In this work, new magnetic bentonite/reduced graphene oxide (Fe3O4/Bent/rGO) and magnetic Bentonite/multiwall carbon nanotube (Fe3O4/Bent/MWCNTs) composites were synthesized through co-precipitation method for produced water treatment. Water-in-oil emulsion solution was used as a representative of produced water concentration. The composites were characterized to elucidate their structural, thermal, and morphological properties using SEM, EDX, TEM, XRD, FTIR, TGA, and BET. Batch experiments were performed to study the influence of initial oil concentration and contact time on the removal efficiency. Moreover, the adsorption isotherms and kinetics models were carried out, and the models were statistically compared. Finally, the possible adsorption mechanism of both adsorbents for produced water was suggested. To the best of the authors’ knowledge, the application of such magnetic bentonite-based adsorbent combined with different carbon sources for the treatment of produced water has not been reported in the open literature. Therefore, this work can provide significant contribution to the pool of knowledge in produced water treatment research.

2 Materials and Methods

2.1 Materials and Chemicals

Ferric chloride (FeCl3.6H2O) (99%, purity), graphite powder (C) (99%, purity), sodium nitrate (NaNO3) (99.5%, purity), potassium permanganate (KMnO4) (99%, purity), hydrogen peroxide (H2O2) (30%, purity), hydrochloric acid (HCl) (35–38%, purity), sulfuric acid (H2SO4) (98%, purity), ferrous chloride (FeCl2.4H2O) (99%, purity), and ammonia 25% (NH4OH) were supported from Research-Lab, India. Diesel oil was purchased from local petrol station in Doha, Qatar. MWCNTs were obtained from NanoKarbon Co., Ltd, Korea. Ethylenediamine-tetrakis-tetrol (≈100%, purity) (non-ionic surfactant) and raw bentonite were purchased from Sigma-Aldrich.
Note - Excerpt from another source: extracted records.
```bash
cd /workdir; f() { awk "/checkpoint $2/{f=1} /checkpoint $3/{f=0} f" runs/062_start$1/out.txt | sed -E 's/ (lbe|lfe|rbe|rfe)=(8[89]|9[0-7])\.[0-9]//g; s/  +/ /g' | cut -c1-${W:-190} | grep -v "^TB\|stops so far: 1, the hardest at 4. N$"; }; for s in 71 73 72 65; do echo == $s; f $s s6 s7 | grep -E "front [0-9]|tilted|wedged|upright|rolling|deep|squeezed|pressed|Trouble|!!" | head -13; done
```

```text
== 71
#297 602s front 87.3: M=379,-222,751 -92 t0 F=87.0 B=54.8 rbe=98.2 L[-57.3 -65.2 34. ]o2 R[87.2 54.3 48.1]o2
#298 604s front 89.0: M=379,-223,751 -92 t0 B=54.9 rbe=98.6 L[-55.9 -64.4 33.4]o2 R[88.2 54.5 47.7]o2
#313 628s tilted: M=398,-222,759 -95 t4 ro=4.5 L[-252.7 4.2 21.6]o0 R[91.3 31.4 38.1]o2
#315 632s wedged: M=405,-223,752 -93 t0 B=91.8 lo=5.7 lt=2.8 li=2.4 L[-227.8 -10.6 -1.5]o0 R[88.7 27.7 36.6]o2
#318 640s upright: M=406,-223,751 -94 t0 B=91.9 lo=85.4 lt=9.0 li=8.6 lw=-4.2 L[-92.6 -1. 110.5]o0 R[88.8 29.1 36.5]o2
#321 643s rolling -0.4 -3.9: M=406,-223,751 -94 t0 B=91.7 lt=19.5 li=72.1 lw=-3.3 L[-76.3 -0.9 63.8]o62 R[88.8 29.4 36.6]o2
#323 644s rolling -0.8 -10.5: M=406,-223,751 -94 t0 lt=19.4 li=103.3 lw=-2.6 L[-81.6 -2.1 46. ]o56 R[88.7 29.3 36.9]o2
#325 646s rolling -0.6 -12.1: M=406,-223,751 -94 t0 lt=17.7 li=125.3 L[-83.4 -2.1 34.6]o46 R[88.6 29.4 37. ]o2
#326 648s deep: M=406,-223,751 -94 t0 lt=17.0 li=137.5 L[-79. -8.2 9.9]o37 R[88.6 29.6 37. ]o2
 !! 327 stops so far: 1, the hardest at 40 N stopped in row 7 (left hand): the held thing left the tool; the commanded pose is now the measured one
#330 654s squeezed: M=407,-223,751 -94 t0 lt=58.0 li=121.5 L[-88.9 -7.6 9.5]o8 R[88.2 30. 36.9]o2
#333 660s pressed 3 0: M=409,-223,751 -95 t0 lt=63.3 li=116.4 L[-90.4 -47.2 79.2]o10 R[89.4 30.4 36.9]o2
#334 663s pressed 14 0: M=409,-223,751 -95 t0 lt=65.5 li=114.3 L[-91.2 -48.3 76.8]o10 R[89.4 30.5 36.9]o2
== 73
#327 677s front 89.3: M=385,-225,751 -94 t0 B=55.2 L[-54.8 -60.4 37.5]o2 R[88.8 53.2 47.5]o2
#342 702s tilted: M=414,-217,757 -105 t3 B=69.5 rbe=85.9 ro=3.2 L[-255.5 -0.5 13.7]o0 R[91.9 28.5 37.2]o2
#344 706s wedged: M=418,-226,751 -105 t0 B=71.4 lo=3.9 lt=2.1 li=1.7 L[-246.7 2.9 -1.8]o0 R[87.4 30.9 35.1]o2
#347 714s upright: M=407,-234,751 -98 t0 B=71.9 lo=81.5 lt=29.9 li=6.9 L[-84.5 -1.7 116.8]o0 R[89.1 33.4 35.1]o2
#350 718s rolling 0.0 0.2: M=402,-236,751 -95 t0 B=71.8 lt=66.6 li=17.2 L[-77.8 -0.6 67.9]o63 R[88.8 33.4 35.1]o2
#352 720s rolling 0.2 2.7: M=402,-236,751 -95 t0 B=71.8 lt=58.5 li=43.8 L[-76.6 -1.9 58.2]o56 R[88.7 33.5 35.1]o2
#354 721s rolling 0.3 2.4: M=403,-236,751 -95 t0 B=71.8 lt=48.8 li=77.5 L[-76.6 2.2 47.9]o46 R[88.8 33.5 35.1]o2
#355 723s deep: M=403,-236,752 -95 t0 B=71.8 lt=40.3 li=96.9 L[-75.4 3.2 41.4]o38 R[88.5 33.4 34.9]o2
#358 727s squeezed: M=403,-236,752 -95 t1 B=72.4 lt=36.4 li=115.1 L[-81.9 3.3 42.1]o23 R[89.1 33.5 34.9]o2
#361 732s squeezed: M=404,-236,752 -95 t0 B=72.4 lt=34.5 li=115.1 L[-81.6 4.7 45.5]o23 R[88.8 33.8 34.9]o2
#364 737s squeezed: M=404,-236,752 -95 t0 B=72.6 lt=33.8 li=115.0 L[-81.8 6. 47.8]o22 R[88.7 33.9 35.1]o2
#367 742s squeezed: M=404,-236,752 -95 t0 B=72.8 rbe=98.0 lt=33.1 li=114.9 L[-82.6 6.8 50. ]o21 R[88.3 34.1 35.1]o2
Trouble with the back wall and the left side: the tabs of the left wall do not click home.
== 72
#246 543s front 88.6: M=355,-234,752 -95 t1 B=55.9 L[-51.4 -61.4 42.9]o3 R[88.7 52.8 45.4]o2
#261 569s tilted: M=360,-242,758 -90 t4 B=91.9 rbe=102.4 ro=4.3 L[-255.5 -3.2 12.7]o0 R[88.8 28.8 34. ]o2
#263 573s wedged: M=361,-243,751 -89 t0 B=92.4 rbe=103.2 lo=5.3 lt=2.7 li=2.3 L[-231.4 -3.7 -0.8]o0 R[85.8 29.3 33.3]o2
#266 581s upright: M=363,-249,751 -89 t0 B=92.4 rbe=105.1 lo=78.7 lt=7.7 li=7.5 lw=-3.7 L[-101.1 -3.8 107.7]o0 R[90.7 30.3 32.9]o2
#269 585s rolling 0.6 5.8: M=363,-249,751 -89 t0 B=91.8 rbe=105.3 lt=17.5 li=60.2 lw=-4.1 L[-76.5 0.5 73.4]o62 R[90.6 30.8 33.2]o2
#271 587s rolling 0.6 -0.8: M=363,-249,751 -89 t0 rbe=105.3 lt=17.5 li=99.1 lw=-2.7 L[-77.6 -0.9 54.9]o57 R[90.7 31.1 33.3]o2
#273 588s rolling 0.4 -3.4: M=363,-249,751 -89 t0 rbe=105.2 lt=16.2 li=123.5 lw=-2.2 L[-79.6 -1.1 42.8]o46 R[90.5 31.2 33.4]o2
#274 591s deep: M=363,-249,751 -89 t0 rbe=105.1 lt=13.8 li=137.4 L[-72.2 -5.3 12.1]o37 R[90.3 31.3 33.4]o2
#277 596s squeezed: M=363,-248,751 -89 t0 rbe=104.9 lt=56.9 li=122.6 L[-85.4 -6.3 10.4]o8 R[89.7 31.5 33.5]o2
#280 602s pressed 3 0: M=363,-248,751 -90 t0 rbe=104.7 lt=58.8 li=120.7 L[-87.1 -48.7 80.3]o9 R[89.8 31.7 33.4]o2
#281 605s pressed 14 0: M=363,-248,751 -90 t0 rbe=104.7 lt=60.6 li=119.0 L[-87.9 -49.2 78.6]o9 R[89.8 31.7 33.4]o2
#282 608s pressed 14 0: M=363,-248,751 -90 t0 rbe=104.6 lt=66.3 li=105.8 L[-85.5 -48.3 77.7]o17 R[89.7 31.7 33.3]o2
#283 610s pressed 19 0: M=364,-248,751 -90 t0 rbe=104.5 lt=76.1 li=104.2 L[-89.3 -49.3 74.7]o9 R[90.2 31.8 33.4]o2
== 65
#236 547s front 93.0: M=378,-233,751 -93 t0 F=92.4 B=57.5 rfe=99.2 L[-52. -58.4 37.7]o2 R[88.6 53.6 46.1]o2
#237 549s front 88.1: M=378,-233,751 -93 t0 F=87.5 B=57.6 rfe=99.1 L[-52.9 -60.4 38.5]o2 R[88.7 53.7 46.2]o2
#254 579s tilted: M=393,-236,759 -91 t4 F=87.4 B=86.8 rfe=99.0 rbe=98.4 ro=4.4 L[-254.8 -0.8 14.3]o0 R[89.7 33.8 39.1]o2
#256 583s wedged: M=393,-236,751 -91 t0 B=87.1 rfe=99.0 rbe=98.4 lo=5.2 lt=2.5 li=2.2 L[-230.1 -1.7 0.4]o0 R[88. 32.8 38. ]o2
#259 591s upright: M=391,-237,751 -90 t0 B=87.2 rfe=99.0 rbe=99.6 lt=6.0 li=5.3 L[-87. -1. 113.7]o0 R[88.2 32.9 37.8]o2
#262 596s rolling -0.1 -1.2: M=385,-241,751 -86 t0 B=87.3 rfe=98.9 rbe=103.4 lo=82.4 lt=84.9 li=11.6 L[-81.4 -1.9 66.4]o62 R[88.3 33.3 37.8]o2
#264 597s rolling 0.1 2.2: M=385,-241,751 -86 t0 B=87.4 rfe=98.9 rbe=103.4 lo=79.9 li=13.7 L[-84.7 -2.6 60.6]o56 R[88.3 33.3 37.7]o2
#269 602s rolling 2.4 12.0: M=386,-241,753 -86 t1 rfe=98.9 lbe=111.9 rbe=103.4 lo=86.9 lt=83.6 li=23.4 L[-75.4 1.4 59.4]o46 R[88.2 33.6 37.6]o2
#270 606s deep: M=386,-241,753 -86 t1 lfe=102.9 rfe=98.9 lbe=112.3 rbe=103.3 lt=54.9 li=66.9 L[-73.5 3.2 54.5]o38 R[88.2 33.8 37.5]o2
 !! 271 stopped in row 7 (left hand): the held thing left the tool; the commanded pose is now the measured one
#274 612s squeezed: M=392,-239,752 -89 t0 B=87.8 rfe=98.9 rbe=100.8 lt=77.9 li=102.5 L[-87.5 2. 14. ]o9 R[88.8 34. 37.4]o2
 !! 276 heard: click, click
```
2.2 Preparation of Graphene Oxide

Graphene oxide was prepared using modified Hammers method (Balog et al., 2010; Moshari et al., 2021). In brief, 5 g of graphite and 2.5 g of NaNO3 were dissolved in 115-mL H2SO4, and the mixture was stirred for 2 h at room temperature. After that, 20 g of KMnO4 was added to the solution in an ice bath to maintain the overall temperature at 15 ℃. The mixture was left under stirring for 2 more hours during which the color of the solution gradually turned from black to greenish black. Then, the temperature of mixture was raised to 35 ℃ and stirred for an additional hour. Afterwards, 230 mL of distilled water was slowly added to the solution under continuous mixing while maintaining the temperature at 90 ℃. Finally, the solution is diluted with 250 mL followed by the addition of 10 mL of 30% H2O2 that caused the solution color to turn into yellow. The product was then washed with 5% HCl to removed imputers and left overnight to settle down. Finally, the produced contents were washed several times till the pH reaches near neutral, centrifuged, and freeze dried to obtain graphene oxide powder.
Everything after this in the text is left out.